Panorama of San Bernardino

Thursday, August 3, 2017

Writing life

I've been working on my memoir for more than ten years. I started writing again in my thirties, while working as a big law lawyer in Houston, Texas. Law school had sucked creativity out of me. They taught me to write in legal form. But, in the process, USC Law failed to remind that you can always be creative.

Depression and late nights as a big firm litigator brought my creativity back. Always a better writer when sad rather than happy, I would stare out my high rise window and poems would come pouring out of me. I would collect them on poets.com and read them, wondering what the hell I was doing with my life.

Life had went a place I never expected. For the first time in my life, I had plenty of money. Yet, I was desperately unhappy. I was all by myself in Texas. Yes, I had friends. Making friends had never been a problem for me. But, my boyfriend of ten years (who later became my husband) had stayed behind in Southern California to finish his last semester at Cal Poly and apply to dental school. And, my crazy dysfunctional family was now thousands of miles away. I missed them.

In my apartment, I had little furniture except Leopold Bloom, a black cat I had named after the protagonist in James Joyce's Ulysses, and my books.

The poems I wrote out there in Texas started out a bit melodramatic with echos of Dickinson and Plath, my poetic heroines. Eventually, I turned to prose and memoir.

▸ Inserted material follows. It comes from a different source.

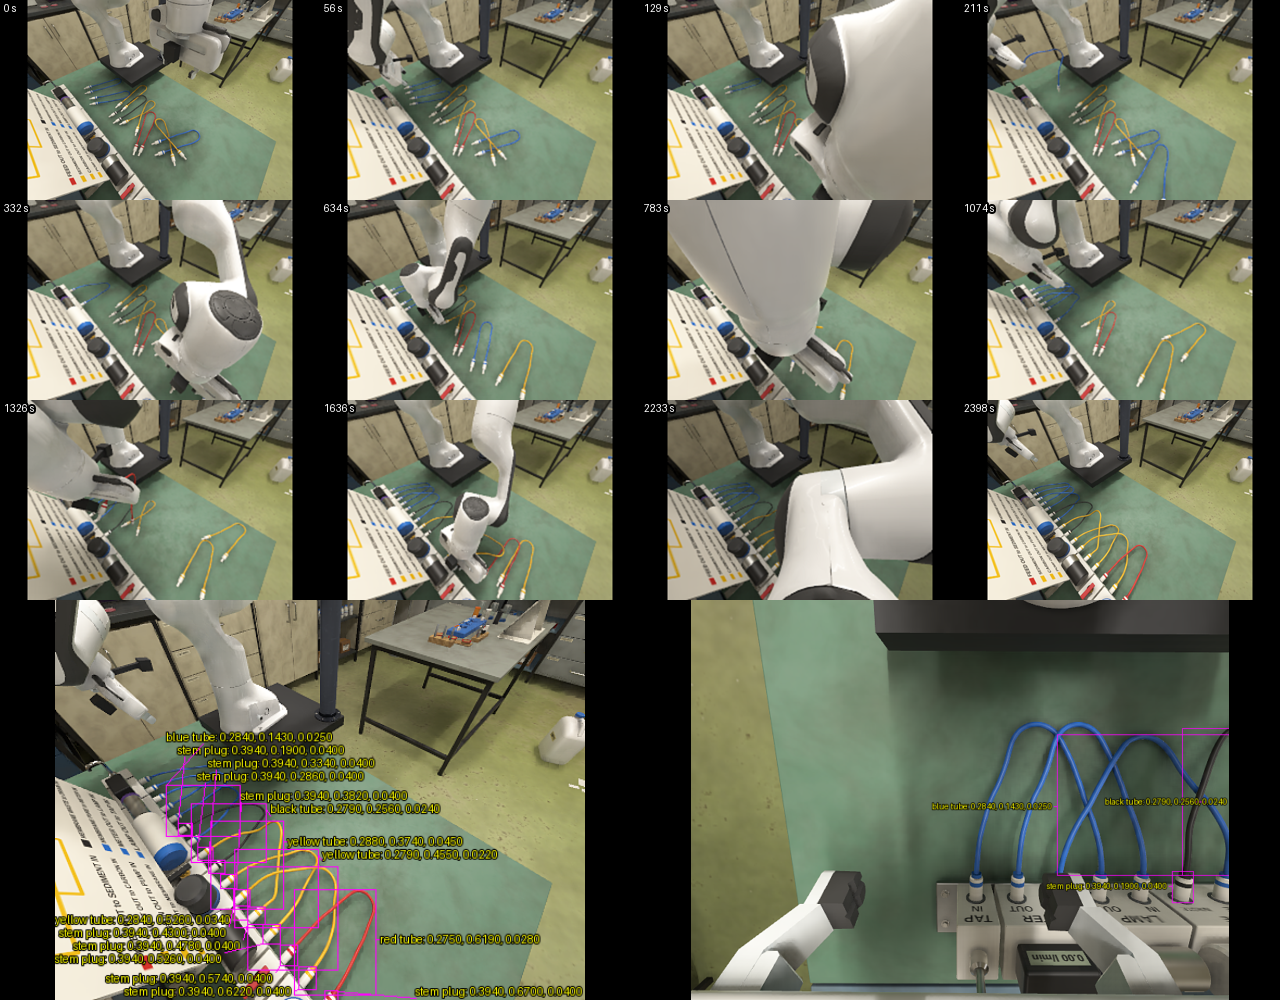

Those first poems paved a path for me, however, to rediscover myself. And years later, while in San Francisco with my boyfriend turned fiancé who was attending dental school at UCSF, my dad died suddenly three weeks after Christmas and his pancreatic cancer diagnosis.

His death forever changed me. Within a couple of years, I would change jobs to become a deputy public defender and be attending writing workshops at VONA at USF and UC Berkeley. The stories, many of which comprise the opening chapters of my memoir, would come pouring out like water that had long been bottled up. All those memories turned into stories. Stories I am proud of.

The problem with memoir is that you must pick an end point. And now, that is where I stand, looking at it all with a furrowed brow. In some ways, I am no longer the burgeoning writer who wrote those first stories, but in other ways I am. Maybe, after the last ten years and my struggles with fertility and anxiety, I don't know who I am anymore.

Ultimately, I may just have to find myself to finish this damn book.